ABSTRACT
Amaç:
Atnalı böbrek (ANB) tanılı hastaların klinik özelliklerini, eşlik eden cerrahi sorunlarını ve nefrolojik takipte böbrek gelişim sonuçlarını değerlendirmeyi amaçladık.
Yöntem:
2015-2023 yılları arasında pediyatrik cerrahi kliniğimizde, ANB tanısı olup cerrahi endikasyon konularak ameliyat edilen 24 hastanın tıbbi kayıtları geriye dönük olarak incelendi.
Bulgular:
Hastaların 16’sı erkek, sekizi kızdı. Yaş ortalamaları 77,3 (1,5-192) ay olarak hesaplandı. Ortalama takip süresi 48 (12-120) aydı. ANB 10 hastada tesadüfen bulunurken, yedi hastada prenatal olarak teşhis edildi. 11 çocukta mesane disfonksiyonu ve altı hastada spina bifida tanısı vardı. Hastaların 13’ünün sık üriner sistem enfeksiyonu geçirdiği tespit edildi.

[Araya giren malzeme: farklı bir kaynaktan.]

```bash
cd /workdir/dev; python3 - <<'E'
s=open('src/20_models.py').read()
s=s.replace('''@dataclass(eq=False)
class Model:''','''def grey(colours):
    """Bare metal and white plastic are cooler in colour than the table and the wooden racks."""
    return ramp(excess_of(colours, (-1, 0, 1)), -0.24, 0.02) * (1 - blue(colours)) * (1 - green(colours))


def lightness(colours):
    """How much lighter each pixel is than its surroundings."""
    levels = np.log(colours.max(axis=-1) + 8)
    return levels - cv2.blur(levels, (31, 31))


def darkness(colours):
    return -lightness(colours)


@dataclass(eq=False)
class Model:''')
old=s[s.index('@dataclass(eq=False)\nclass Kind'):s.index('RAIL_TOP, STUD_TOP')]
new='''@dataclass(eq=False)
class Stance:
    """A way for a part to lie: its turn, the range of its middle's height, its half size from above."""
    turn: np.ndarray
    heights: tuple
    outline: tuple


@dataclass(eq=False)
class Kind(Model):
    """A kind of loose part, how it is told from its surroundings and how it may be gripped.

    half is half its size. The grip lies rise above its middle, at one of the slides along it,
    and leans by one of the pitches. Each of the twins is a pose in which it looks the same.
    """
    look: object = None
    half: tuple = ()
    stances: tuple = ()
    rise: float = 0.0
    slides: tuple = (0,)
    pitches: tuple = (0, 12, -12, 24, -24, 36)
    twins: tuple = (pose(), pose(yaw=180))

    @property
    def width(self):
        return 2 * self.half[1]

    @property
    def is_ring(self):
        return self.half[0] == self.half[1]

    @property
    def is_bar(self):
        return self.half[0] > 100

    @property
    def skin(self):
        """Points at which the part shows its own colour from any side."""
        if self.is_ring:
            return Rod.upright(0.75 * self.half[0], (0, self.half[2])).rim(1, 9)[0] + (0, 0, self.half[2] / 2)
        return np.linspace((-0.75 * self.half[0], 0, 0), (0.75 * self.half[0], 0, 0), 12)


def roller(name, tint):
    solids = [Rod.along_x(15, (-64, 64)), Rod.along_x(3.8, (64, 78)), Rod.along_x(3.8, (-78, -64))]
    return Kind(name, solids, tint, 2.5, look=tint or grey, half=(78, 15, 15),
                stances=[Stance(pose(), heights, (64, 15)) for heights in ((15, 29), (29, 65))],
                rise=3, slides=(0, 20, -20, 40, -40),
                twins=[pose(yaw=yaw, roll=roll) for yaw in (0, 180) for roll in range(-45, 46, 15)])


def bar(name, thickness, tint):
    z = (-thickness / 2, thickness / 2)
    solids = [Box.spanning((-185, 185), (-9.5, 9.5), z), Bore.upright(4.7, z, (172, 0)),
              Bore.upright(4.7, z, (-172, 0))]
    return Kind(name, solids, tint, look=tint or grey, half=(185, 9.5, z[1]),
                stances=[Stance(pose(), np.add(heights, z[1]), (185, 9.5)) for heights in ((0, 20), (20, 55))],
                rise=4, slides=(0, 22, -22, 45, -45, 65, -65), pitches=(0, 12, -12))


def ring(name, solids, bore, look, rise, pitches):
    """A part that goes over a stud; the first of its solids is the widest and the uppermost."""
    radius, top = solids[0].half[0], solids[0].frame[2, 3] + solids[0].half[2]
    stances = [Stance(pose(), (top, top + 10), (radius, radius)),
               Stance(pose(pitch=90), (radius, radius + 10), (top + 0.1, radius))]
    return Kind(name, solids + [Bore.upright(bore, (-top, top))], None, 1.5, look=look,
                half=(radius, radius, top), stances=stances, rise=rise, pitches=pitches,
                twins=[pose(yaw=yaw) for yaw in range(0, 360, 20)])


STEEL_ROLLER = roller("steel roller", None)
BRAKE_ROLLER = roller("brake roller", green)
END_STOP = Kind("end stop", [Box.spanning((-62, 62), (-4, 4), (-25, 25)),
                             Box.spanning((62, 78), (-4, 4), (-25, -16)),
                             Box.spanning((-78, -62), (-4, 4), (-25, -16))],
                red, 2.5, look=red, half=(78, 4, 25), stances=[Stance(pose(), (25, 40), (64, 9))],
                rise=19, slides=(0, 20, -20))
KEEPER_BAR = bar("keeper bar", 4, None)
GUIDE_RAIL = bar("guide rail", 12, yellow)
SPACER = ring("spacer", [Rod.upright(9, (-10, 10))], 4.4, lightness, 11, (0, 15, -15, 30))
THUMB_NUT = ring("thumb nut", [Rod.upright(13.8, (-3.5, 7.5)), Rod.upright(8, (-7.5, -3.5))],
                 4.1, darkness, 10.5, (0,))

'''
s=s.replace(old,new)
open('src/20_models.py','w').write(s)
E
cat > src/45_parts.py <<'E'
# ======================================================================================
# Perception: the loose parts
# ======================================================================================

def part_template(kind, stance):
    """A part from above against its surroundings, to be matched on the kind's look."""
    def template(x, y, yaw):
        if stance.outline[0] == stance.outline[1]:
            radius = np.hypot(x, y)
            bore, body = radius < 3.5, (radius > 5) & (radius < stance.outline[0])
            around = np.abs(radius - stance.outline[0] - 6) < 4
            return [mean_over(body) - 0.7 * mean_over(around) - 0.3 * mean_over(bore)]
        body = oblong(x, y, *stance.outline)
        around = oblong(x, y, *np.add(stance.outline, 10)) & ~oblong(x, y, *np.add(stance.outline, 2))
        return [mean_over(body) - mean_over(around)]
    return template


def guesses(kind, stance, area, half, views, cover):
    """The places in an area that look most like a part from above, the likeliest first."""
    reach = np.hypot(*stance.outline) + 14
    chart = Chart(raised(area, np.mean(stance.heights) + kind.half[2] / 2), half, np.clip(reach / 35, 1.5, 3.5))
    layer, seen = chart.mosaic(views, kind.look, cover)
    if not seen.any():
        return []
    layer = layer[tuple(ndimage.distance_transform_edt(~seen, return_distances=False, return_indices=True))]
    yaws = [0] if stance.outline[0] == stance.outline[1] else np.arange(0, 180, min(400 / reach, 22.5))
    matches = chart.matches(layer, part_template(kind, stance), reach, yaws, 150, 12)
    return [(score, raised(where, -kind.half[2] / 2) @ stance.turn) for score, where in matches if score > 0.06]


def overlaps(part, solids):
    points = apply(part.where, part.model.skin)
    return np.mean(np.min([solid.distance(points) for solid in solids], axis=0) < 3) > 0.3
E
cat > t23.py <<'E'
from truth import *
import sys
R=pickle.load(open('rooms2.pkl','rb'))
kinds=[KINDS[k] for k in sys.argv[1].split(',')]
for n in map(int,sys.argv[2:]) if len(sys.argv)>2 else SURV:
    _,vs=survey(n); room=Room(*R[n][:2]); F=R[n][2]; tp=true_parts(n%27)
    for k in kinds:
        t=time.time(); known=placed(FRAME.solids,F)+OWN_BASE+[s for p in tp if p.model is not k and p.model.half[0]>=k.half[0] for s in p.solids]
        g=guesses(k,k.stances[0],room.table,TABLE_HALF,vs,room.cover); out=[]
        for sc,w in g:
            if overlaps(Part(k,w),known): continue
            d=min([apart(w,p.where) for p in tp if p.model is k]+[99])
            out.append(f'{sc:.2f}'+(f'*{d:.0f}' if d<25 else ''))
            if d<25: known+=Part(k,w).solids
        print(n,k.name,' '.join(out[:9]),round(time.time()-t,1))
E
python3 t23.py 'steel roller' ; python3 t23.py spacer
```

Hastalara üreteropelvik bileşke darlığı tanısıyla Anderson-Hynes piyeloplastisi, vezikoüretral reflü (VUR) ve üreterovezikal darlık tanılarıyla üreteroneosistostomi, VUR nedeniyle vezikoüretral enjeksiyon sting, nonfonksiyone çift sistem tanısıyla üst kutup heminefrektomi, taş saptanması üzerine holmium lazer eşliğinde litotripsi ve bilateral Wilms tümörü saptanarak tek taraflı nefrektomi, isthmusektomi ve karşı taraf böbrek nefron koruyucu cerrahi şeklinde cerrahi müdahale gerekti. Ameliyat sonrası takip sürecinde, üç hastanın idrar yolu enfeksiyonu geçirmeye devam ettiği, beşinde böbrekte skar oluştuğu, üçünde proteinüri ve dördünde hipertansiyon geliştiği görüldü. Wilms tümörü nedeniyle ameliyat edilen iki hasta ile beraber toplamda üç hastada sistatin-C değerlerinin yükseldiği ve kronik böbrek hastalığı (KBH) geliştiği saptandı.
Sonuç:
ANB tanılı hastalar tetkik edilirken cerrahi gerektirebilecek ürolojik anormallikler ve ameliyat sonrasında özellikle üriner sistem enfeksiyonu geçirme ve böbreklerde skar oluşumu açısından takip edilmelidir. Çalışmamızda, cerrahi olarak müdahale edilse de tek başına cerrahi işlemin KBH’sini engelleyemeyeceği ortaya konuldu.